There is nothing quite as serene as the sight and sound of water. It evokes a sense of peace that is hard to find anywhere else. Thus, when architect Jeffery Poss was asked to design a meditation hut and tea room on a wooded Illinois property, he was immediately drawn to the property’s lake.
The hut was dubbed The Victor. Entrance to the small meditation hut is made by climbing a small ramp and entering a door that is finished in the same cedar strips as the rest of the exterior. The door is not entirely obvious at first, lending a kind of serene mystery to the tiny building.
Inside, the glossy black floor looks like a placid pool of water. The three tatami mats on the raised black floor are islands in this small interior pond.

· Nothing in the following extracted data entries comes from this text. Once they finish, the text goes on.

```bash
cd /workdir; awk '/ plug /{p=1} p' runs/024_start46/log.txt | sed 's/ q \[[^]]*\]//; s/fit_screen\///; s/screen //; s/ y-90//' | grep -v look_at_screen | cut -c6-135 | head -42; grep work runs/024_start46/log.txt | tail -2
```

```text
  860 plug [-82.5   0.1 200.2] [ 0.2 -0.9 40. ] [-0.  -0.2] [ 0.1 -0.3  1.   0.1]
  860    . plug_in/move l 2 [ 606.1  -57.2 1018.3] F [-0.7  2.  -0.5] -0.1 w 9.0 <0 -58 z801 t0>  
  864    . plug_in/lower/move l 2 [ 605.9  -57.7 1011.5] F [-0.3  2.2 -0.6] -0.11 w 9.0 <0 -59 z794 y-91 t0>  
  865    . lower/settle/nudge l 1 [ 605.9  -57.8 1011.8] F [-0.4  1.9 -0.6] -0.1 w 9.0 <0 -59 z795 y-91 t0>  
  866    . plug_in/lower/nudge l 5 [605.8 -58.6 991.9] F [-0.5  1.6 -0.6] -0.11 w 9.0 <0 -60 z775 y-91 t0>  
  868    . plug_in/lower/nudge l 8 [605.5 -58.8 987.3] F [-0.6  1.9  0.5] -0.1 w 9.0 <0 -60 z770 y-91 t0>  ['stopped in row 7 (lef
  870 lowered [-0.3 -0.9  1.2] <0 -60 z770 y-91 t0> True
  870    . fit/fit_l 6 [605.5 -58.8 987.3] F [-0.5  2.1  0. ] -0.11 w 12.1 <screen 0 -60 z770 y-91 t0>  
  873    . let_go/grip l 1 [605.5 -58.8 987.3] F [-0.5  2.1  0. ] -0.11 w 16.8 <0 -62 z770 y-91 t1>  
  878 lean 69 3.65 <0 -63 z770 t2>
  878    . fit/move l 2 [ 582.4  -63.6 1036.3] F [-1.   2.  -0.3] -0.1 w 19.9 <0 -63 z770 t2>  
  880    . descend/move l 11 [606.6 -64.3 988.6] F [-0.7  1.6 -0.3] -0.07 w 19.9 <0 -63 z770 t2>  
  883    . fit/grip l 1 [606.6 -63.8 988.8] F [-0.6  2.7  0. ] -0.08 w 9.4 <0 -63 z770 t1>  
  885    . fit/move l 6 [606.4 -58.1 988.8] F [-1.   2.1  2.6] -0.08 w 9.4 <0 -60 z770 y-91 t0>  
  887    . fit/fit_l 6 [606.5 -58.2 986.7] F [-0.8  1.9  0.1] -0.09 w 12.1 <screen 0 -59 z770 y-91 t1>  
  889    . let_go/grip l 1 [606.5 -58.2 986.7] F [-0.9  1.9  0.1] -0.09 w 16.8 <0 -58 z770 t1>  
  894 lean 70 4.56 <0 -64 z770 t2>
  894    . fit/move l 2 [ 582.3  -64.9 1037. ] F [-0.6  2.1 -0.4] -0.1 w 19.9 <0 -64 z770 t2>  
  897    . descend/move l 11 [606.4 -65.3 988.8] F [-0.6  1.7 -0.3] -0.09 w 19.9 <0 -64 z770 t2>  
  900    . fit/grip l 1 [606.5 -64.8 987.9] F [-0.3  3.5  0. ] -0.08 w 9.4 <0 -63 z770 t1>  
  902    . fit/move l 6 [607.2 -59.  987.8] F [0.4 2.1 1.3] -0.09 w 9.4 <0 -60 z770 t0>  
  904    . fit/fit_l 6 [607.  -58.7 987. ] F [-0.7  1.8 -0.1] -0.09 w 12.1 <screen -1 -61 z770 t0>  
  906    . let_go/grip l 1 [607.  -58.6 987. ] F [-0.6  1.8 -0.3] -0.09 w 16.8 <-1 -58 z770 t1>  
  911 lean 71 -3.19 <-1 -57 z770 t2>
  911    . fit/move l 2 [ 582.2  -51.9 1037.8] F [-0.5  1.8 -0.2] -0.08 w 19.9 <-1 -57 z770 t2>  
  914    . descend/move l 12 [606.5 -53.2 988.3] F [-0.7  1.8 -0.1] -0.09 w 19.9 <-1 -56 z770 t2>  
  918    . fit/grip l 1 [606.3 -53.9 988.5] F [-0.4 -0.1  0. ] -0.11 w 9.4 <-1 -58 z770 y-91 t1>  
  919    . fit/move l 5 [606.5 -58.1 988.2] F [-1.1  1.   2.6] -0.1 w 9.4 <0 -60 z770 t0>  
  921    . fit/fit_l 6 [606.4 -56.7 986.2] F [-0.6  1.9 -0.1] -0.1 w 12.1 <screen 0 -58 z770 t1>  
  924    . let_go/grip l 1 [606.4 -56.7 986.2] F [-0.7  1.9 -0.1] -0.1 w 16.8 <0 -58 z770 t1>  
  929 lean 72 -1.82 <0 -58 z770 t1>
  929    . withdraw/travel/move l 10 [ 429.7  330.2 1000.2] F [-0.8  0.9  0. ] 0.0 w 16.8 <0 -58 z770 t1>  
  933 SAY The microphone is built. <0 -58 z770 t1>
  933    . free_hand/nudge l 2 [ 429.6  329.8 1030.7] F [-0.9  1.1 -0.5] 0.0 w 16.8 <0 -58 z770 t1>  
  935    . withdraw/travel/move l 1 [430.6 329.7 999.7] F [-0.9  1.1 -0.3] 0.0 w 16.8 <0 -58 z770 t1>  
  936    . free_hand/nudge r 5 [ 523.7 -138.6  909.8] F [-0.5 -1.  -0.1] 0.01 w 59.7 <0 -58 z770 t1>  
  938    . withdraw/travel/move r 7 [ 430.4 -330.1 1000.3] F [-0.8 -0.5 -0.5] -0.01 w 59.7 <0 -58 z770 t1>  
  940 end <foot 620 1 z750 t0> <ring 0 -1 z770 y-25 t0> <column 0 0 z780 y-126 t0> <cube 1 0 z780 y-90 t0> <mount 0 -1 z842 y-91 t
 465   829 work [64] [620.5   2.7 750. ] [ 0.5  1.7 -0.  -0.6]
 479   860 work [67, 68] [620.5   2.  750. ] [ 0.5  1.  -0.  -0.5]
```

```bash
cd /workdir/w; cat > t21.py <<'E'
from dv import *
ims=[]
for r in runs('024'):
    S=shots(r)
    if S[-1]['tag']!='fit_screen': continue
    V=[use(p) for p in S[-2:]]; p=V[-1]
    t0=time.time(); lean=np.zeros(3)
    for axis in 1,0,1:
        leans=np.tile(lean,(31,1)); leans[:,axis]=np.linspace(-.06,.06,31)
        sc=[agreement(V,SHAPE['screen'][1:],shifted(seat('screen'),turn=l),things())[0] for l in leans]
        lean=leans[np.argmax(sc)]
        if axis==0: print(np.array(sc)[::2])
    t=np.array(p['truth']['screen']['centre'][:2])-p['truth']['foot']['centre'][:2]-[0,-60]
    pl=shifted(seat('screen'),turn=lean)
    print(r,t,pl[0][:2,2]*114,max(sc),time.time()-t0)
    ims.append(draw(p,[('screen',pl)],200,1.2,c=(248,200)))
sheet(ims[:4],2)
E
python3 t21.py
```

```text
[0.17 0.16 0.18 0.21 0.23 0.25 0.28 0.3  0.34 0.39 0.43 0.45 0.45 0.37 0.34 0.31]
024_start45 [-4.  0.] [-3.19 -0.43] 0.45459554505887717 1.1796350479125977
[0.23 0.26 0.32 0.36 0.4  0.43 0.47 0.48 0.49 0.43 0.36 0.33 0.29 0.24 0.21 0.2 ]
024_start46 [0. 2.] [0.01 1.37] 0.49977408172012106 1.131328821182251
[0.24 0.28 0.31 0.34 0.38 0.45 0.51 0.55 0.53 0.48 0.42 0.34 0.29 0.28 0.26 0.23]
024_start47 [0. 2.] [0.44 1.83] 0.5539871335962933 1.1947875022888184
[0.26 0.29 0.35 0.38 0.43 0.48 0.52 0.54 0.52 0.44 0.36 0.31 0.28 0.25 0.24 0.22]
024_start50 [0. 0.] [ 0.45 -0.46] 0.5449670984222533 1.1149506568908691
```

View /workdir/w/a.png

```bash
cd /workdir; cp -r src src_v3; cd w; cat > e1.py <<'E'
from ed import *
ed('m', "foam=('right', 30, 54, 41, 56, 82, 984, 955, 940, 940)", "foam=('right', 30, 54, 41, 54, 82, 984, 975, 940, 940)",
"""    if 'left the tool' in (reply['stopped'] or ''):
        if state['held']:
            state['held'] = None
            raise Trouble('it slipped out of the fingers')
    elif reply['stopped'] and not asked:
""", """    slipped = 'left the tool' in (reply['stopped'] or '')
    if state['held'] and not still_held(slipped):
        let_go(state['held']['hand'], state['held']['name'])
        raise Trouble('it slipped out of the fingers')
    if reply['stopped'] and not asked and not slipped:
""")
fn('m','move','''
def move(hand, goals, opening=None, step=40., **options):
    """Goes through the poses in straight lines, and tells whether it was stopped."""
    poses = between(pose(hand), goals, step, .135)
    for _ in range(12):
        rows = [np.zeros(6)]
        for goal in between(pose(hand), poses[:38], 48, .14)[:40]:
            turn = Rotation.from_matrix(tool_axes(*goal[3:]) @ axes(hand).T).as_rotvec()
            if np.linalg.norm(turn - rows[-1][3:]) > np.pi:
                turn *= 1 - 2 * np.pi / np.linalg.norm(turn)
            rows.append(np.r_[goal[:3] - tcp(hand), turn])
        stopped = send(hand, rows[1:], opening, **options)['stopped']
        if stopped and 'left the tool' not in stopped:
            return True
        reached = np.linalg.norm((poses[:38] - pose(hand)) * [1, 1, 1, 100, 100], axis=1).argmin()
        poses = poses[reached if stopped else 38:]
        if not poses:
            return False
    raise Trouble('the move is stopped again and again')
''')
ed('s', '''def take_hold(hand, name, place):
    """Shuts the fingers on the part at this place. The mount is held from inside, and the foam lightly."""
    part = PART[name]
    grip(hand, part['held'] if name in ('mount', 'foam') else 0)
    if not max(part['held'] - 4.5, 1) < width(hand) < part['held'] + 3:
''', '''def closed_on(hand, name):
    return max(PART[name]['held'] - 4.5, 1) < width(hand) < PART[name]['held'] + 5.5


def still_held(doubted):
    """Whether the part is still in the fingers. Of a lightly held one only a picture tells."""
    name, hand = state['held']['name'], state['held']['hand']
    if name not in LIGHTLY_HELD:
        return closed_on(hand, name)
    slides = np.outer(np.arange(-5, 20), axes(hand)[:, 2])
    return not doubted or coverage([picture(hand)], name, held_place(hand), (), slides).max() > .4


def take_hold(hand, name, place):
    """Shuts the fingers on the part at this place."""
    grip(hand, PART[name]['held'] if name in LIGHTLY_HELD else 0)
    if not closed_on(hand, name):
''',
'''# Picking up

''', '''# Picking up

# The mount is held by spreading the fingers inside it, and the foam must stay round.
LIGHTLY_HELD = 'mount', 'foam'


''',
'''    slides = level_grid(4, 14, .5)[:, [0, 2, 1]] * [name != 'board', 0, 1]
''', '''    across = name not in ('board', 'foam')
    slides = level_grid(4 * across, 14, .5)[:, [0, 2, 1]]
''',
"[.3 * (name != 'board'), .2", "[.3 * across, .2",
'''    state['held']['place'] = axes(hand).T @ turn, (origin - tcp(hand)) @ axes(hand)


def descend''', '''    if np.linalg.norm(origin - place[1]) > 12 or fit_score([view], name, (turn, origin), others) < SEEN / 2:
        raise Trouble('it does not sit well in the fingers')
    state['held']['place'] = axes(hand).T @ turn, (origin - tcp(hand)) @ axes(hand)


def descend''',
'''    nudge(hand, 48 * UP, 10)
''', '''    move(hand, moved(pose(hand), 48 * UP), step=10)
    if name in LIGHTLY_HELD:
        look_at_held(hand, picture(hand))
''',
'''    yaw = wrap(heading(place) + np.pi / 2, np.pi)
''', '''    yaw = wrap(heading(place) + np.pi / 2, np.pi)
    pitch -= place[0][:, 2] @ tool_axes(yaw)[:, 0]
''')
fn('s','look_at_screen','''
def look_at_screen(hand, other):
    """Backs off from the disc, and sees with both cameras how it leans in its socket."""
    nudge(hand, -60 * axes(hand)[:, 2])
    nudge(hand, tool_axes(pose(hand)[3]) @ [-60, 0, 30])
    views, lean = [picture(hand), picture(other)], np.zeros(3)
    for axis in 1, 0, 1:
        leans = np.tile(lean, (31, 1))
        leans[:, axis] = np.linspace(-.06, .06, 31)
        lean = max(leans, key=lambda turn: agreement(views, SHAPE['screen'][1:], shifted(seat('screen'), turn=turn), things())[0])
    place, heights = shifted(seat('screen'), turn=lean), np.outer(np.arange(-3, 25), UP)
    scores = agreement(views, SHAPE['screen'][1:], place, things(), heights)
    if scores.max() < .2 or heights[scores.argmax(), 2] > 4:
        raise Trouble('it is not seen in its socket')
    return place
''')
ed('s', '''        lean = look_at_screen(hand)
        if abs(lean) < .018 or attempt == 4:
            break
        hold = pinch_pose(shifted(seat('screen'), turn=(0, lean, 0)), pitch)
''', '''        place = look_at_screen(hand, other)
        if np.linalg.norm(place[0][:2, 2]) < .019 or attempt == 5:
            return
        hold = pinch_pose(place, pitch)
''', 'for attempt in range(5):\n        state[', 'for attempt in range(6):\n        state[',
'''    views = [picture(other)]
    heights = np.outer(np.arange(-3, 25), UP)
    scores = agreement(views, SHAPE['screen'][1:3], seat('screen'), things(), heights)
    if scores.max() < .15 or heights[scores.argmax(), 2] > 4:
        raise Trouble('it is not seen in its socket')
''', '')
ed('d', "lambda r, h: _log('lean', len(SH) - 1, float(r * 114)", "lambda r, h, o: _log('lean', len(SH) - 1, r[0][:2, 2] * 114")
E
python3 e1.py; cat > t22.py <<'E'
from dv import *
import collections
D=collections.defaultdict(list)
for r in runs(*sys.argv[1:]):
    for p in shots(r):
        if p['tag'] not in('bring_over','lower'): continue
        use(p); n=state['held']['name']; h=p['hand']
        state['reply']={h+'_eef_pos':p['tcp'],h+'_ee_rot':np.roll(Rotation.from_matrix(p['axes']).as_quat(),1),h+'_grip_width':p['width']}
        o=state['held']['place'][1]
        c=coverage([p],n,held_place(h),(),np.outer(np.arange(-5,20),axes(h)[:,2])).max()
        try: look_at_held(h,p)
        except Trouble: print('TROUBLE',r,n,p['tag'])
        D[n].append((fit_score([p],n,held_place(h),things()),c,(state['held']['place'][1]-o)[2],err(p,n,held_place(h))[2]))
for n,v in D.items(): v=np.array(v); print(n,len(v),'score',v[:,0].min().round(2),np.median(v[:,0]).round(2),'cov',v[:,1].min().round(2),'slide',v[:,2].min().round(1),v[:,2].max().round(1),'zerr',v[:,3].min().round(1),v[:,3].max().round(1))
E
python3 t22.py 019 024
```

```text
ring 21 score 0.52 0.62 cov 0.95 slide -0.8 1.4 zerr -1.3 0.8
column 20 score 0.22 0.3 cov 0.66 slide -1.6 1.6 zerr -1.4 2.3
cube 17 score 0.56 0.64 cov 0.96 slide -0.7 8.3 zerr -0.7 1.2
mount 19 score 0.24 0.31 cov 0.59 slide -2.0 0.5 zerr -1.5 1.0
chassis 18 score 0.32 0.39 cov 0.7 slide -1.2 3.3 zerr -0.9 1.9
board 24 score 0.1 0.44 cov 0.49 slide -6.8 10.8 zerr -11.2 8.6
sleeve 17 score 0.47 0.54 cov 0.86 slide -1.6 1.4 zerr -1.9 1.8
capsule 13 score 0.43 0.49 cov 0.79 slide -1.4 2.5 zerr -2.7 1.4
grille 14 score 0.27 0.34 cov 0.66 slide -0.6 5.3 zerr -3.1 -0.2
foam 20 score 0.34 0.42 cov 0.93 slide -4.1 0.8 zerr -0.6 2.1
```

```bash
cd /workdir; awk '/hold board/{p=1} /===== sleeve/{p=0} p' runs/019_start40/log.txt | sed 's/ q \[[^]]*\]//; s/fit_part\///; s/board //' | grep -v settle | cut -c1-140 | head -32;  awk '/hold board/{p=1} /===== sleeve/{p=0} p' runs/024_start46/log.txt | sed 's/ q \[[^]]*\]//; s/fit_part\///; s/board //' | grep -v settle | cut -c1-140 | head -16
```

A miniature tea cabinet just off of the main meditation space features a small window that looks out over the water. Sunlight on the lake is reflected on the hut’s overhanging soffits in different patterns throughout the day.
The pitched roof channels rainwater down and into the lake, lending an even deeper sense of serenity when it rains thanks to the sound of a miniature waterfall.
The hut’s interior is nearly empty, containing only the tatami mats and tea cupboard. This enables the hut’s visitors to block out the distracting objects of the typical home.
A floor-level horizontal window in the meditation space gives a close view of the lake and allows the water to fill the space with warm, relaxing, meditative light.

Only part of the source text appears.